“Google it” is synonymous with seeking information. Now Google Inc. is struggling with a new rule: “Hide it.”
The world’s biggest search-engine company is grappling with how to apply a European Union court decision that said citizens have a so-called right to be forgotten when Internet searches throw up results that are “inadequate, irrelevant, no longer relevant, or excessive.”
The company faces criticism from all sides for its response. It made a U-turn by restoring links to Daily Telegraph and Guardian newspaper stories in the U.K. after it was attacked for playing the role of press censor. Meanwhile, the country’s privacy watchdog said complaints have started to come from citizens who want information blocked.
“Google doesn’t want to do this, they fought against it,” said Danny O’Sullivan, a founding editor of industry website SearchEngineLand.com. “I don’t think that they’re competent to make those judgments and they didn’t have to do it. They could have fought it by not acceding to all the requests” to pull search results.
Even though Google posted an online tool to handle thousands of removal requests and is blocking results of searches of people’s names, including news and blogs, it’s unclear from the ruling how far Google should be expected to censor the Internet.
Google’s U.K. U-turn came after it informed the newspapers it had removed links to articles -- including search results for Dougie McDonald, a Scottish soccer referee, pointing to articles from 2010 about him lying about why he awarded a penalty kick.

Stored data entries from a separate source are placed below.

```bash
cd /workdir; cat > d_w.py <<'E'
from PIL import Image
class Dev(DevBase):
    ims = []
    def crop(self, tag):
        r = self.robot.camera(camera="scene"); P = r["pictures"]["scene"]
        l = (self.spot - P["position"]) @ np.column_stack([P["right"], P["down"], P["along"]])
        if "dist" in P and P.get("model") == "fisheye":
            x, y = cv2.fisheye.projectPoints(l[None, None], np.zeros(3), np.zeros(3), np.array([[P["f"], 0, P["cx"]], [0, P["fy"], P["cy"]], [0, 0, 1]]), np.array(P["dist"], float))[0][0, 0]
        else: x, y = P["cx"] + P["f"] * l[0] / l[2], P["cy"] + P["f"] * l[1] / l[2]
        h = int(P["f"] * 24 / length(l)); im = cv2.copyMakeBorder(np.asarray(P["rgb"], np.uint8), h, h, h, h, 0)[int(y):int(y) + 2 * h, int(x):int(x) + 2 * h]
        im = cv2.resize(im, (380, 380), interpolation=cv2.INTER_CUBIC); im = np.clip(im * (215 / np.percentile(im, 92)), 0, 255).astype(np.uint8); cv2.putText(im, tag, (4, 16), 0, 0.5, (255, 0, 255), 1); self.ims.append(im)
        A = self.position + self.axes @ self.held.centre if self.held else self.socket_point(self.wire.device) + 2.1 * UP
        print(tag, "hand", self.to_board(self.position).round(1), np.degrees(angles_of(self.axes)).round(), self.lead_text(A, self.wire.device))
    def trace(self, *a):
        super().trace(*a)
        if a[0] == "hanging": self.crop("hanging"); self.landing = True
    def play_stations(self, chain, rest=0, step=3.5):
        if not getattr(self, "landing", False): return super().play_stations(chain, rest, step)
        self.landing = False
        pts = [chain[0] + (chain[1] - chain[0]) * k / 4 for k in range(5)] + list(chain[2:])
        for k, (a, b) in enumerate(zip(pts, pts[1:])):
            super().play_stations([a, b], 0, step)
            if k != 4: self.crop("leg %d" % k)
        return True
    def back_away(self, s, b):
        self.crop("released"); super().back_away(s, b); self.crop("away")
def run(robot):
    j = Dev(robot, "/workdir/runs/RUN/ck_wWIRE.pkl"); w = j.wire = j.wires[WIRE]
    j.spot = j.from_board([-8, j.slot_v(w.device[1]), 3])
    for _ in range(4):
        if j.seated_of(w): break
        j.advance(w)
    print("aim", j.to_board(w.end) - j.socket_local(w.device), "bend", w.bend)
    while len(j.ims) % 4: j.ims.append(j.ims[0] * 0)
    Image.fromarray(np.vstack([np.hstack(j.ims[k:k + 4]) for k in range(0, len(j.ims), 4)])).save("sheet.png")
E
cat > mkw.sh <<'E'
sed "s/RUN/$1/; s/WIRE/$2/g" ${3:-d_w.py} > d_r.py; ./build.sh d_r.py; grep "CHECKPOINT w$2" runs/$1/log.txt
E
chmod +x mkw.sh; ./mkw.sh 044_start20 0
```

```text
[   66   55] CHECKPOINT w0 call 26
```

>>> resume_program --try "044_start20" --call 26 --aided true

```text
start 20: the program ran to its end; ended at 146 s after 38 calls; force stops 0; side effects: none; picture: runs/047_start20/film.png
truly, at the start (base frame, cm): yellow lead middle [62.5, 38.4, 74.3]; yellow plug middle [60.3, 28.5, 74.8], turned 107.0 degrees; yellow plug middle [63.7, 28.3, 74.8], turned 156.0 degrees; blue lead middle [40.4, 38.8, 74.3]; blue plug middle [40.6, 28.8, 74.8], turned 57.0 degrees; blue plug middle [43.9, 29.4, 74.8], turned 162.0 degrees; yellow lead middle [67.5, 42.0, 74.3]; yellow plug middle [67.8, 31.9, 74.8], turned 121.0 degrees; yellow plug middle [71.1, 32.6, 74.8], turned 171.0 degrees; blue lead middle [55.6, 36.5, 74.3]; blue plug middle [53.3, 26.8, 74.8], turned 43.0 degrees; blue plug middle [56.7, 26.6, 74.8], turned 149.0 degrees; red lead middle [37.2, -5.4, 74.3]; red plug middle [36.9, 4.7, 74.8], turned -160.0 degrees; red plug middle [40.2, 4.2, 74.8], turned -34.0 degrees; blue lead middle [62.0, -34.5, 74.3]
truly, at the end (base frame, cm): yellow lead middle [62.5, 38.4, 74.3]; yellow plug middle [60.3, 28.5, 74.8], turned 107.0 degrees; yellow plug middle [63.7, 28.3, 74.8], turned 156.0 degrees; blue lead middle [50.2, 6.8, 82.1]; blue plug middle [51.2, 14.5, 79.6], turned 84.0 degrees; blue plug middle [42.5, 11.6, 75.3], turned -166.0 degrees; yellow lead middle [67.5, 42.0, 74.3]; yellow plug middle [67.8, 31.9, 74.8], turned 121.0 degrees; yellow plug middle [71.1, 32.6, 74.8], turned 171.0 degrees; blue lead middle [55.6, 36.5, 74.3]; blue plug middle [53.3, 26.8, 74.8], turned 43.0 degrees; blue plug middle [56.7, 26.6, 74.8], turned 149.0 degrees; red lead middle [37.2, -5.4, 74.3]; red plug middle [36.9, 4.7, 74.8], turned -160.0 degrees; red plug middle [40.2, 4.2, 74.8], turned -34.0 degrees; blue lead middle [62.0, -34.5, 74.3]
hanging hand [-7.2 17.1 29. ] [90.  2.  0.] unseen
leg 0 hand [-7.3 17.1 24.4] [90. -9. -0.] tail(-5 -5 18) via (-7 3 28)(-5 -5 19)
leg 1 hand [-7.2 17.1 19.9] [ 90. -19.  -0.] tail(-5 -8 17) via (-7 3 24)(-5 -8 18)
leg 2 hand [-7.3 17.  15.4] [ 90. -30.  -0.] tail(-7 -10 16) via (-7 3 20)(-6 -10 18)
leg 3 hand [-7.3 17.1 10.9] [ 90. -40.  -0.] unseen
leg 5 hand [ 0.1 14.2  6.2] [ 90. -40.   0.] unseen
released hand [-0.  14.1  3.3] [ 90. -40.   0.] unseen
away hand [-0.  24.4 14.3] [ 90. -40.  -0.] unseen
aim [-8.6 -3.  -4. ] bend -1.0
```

The company may be “over-blocking” search results by removing recent news articles on issues of public interest that “clearly did not fit within the terms that the court ruling,” said Paul Bernal, a lecturer in law at the University of East Anglia. “Why would they overreact? Because they want to say they were right all along: this is unworkable and it’s censorship.”
Google has argued against EU proposals that may require it to delete information on people for years, with one of its lawyers comparing search to a postal service that can’t be blamed for the letters it carries, according to a 2012 blog post.
The EU’s Court of Justice disagreed on May 13, when it sided with Spain’s data-protection regulator which had ordered Google to remove a link to a newspaper notice that popped up on a search on Mario Costeja Gonzalez, a man whose house had been sold to pay off debt.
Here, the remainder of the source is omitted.